R&D側に「技術シーズの市場可能性を探索する」役割と、事業開発側に「市場ニーズの技術的解決可能性を探索する」役割を明示的に設け、両者が定期的に対話する場を制度化する。この対話は「技術を市場に売り込む」場ではなく、「どの技術シーズとどの市場課題が接続できるか」を探索する場として設計することが重要だ。

アジャイル事業開発とウォーターフォール意思決定の統合不可能性でも論じたように、組織内の異なる時間軸・評価軸が動くプロセスを繋ぐには、構造化された接点設計が必要だ。

アプローチ2: 技術開発段階からの顧客文脈組み込み

技術が完成する前の段階から、想定ユーザーとの継続的なインタビュー・試用・フィードバックを組み込む。技術開発者が直接ユーザーと対話する機会を設けることで、技術の設計判断に使用文脈が反映される。これは技術開発の速度を下げるのではなく、後工程での大幅な手戻りを防ぐリスク低減だ。

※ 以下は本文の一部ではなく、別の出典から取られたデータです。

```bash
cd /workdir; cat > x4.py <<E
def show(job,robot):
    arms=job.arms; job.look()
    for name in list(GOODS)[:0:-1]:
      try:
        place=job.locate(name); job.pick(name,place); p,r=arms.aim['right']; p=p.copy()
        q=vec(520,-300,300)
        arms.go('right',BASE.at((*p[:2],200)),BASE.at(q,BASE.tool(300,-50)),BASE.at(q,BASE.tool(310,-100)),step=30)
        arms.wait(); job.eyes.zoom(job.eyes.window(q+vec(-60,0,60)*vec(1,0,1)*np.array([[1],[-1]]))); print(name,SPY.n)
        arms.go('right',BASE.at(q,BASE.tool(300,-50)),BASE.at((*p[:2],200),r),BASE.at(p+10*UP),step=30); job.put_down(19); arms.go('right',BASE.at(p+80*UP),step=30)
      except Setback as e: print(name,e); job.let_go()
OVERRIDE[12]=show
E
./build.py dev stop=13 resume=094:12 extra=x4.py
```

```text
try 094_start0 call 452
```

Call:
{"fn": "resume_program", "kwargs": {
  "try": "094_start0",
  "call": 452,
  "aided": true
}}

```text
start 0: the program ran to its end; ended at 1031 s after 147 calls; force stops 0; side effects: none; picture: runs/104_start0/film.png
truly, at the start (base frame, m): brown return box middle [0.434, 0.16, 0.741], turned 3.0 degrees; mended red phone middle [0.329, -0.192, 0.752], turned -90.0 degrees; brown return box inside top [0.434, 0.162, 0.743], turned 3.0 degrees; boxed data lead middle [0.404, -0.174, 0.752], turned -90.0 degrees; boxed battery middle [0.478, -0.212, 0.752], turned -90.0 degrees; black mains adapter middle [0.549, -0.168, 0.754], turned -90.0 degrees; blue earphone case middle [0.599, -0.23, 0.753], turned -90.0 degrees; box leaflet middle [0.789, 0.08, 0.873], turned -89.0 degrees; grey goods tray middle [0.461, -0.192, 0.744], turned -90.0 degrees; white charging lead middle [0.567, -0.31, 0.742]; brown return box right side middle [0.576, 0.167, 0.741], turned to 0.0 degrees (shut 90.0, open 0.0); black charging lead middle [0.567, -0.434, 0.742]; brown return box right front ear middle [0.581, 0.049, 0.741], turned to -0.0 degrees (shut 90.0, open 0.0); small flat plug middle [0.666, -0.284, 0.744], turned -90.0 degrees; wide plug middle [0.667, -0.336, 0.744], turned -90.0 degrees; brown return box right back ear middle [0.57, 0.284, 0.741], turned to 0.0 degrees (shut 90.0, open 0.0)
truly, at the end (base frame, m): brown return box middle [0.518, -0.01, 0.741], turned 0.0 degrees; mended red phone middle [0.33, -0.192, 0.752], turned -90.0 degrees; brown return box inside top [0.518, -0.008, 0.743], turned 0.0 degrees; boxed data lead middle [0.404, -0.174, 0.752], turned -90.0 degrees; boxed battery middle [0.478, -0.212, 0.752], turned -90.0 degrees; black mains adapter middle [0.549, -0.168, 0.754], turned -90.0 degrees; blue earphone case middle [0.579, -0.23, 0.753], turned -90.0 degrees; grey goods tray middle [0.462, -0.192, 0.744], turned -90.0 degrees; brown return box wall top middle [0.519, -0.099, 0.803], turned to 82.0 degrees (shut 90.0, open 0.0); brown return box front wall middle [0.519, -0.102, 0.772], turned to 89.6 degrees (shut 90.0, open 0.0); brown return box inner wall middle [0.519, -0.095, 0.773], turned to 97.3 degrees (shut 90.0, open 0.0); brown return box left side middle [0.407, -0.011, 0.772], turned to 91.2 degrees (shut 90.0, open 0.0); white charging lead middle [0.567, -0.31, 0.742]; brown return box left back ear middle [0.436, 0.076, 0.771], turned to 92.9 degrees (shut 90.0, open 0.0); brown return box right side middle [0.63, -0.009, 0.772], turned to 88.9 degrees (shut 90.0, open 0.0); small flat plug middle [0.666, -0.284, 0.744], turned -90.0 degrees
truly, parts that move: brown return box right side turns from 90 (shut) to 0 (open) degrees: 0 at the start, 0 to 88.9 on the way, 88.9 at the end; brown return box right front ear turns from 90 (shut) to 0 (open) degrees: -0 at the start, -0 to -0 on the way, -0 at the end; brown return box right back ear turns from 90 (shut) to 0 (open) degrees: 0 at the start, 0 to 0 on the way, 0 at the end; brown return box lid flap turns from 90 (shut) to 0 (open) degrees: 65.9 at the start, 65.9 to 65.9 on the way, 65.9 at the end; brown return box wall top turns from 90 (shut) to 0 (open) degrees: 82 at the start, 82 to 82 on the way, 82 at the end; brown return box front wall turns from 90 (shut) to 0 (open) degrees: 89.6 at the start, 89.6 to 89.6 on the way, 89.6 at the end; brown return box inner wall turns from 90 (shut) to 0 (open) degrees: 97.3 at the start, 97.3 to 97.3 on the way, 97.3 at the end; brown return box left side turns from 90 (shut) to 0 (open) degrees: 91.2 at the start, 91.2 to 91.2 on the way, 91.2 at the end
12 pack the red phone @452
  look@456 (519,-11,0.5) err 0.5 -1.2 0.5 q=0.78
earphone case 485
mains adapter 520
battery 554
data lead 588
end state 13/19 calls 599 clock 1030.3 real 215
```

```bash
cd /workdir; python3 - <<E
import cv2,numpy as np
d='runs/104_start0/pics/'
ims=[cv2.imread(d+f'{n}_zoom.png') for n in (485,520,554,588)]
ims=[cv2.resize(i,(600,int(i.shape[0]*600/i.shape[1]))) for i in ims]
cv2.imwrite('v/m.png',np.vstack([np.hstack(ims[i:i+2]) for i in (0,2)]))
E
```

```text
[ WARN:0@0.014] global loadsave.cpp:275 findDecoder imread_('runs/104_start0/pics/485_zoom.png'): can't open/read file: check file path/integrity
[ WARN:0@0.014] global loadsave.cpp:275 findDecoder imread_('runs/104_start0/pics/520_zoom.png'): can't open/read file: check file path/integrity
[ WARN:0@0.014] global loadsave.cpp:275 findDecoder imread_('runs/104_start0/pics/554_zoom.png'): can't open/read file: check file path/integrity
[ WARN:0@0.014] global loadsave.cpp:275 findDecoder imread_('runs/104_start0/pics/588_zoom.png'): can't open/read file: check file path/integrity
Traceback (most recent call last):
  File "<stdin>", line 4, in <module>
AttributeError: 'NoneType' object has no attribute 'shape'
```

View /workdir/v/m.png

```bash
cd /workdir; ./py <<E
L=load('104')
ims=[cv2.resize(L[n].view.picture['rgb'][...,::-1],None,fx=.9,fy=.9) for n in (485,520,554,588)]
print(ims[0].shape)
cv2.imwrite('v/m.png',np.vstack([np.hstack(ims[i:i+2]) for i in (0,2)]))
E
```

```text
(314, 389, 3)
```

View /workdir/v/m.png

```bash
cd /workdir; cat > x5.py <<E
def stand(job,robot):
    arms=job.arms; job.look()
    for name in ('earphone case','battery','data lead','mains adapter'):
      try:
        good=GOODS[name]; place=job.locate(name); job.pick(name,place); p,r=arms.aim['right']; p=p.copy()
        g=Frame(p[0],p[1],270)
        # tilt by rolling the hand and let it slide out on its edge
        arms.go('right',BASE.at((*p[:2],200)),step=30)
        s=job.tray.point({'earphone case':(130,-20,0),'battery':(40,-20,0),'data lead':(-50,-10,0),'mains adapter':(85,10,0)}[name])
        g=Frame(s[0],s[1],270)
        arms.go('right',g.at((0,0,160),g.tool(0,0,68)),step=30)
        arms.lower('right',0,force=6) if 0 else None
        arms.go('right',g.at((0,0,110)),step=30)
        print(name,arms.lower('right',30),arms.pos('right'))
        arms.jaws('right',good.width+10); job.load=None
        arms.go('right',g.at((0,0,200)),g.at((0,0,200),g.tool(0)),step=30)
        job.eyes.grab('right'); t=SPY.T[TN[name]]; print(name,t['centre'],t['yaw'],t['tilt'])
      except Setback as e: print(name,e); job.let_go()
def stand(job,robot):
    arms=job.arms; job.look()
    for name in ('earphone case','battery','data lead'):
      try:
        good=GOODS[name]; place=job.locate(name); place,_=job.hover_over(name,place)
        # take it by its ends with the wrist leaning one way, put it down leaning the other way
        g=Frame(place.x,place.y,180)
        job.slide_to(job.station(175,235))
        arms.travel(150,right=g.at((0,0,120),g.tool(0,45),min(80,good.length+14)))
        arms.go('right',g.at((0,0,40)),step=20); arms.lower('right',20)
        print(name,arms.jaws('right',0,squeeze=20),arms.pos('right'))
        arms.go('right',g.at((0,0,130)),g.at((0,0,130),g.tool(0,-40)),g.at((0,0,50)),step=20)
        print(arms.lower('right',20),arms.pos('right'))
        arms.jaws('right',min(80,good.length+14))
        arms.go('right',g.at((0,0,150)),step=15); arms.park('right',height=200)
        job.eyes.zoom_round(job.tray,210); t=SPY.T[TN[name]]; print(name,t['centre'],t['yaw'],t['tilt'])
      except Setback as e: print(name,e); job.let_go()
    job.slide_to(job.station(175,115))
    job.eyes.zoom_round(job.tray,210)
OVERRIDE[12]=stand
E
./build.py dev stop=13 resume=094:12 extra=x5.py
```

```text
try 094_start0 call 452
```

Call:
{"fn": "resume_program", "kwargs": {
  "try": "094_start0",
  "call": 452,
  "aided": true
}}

エスノグラフィックリサーチと企業イノベーションが示すように、ユーザーの行動文脈への理解は、PoCや製品設計の前工程として機能する。

アプローチ3: 技術評価と市場評価の二軸投資判断

技術開発への投資判断に「技術完成度」だけでなく「市場接続可能性」を同等の評価軸として組み込む。市場接続可能性の評価には、競合状況・顧客課題の切実さ・市場規模・既存代替手段の限界などが含まれる。どんなに優れた技術でも、市場接続可能性が低い開発には投資を絞るという判断基準を持つことで、テクノロジープッシュの罠への資源配分を制御できる。


シーズ起点が機能する条件

テクノロジープッシュが全て失敗するわけではない。シーズ起点の開発が成功する条件は特定できる。

第一に、技術が解決する課題の切実さが極めて高い分野(医療・インフラ・安全保障等)では、技術シーズが先行しても市場が形成される。課題の切実さが技術を引き寄せる力として機能するからだ。

第二に、技術自体が新しい市場を創造する場合(インターネット・スマートフォン・生成AIなど)、既存市場ニーズへの応答という枠組みは適用できない。プラットフォーム型のイノベーションでは、技術が先行してエコシステムを構築する戦略が有効だ。

第三に、技術の開発者が同時に最初のユーザー(顧客)でもある場合、技術と使用文脈の分離が起きにくい。開発者自身が課題を持ち、技術がその課題を直接解決するケースでは、シーズ起点でも市場接続が自然に発生する。


特にこの記事が参考になる方:

  • 大企業のR&D・技術開発部門で優れた技術を生み出しながら事業化に苦心している方
  • 技術シーズの事業化を担うデジタル推進部・新規事業部門の担当者
  • 技術系スタートアップと連携するCVC・コーポレートアクセラレーター担当者

今日から取れるアクション:

自社で進行中の技術開発プロジェクトについて、「この技術が解決する顧客課題は何か」「その課題は顧客が現在どのように解決しているか」という2問への回答が開発チーム内で共有されているかを確認する。この2問への回答がないまま進む技術開発は、テクノロジープッシュの罠に入るリスクが高い。